President Biden is vowing to sign the Inflation Reduction Act this week after a divided House of Representatives on Friday approved the legislation that backers hope will help the Internal Revenue Service (IRS) rebuild its antiquated technology systems.

By a vote of 220-to-207, the House passed the sprawling bill, which has received widespread publicity over its climate and energy provisions, and sent it to the president for signature. A slimmed-down version of Biden’s “Build Back Better” plan, the legislation would inject nearly $370 billion into such programs with the goal of reducing carbon emissions by about 40 percent by 2030, along with allowing Medicare to negotiate for prescription drug prices. But the bill, which passed the Senate on August 7, also contains an infusion of funding for the IRS: $80 billion over 10 years.

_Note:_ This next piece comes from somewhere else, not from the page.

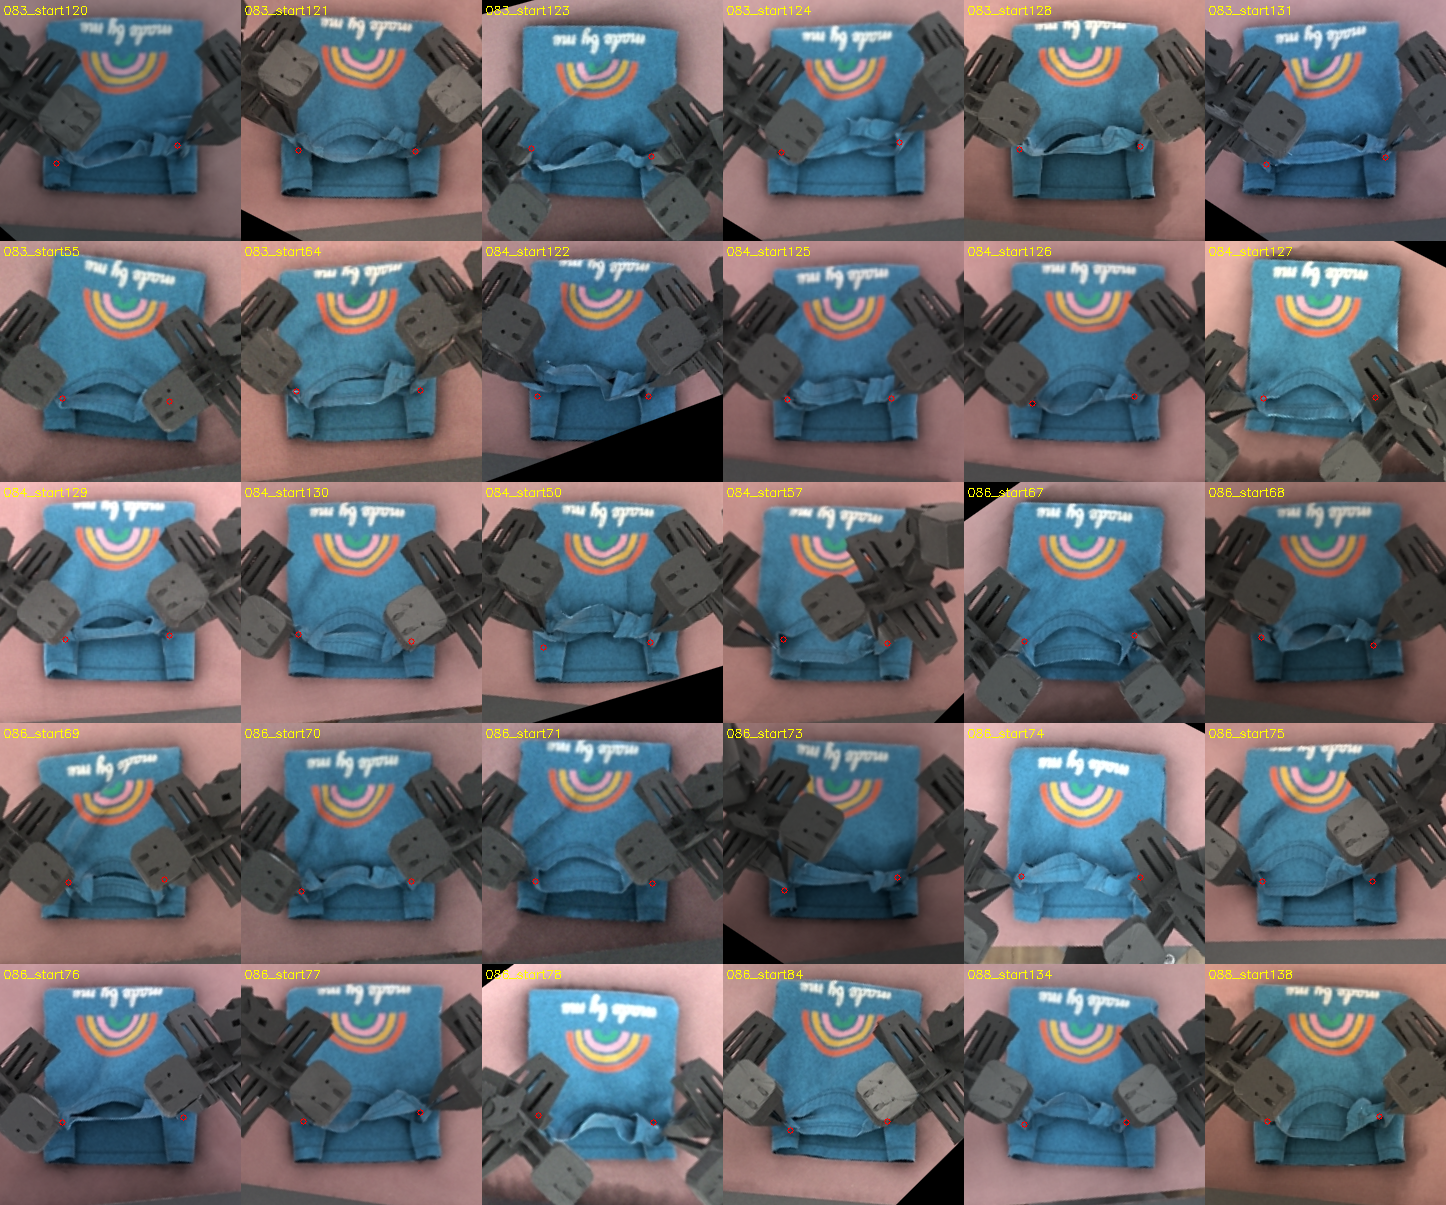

Nearly $5 billion of that is slated for “business systems modernization,” aimed at boosting the agency’s three-year-old IT modernization plan, which had already received $275 million from the fiscal year 2022 budget and a one-time shot of $1 billion under the American Rescue Plan Act in 2021. The IRS’s systems date to as far back as the 1960s, which has drawn criticism from lawmakers concerned about the use of obsolete programming languages, along with the Government Accountability Office (GAO), which says taxpayers could be vulnerable to data breaches because of lax cybersecurity practices.

House Republicans voted unanimously against the Inflation Reduction Act, focusing much of their criticism on the IRS provisions, which they say would give the agency too much power. “Remember this day,” tweeted House Minority Leader Kevin McCarthy, R-Calif. “Democrats jammed through a 700-page bill that raises your taxes and doubles the size of the IRS.”

Democrats and other proponents say the IRS urgently needs the enhanced funding, and Biden hailed the act’s passage in a series of tweets and a videotaped message. “Today, the American people won. Special interests lost,” the president said. “With the passage of the Inflation Reduction Act in the House, families will see lower prescription drug prices, lower health care costs, and lower energy costs.”

Biden said he plans to sign the bill into law this week before holding a White House celebration on September 6 “in honor of this historic legislation.”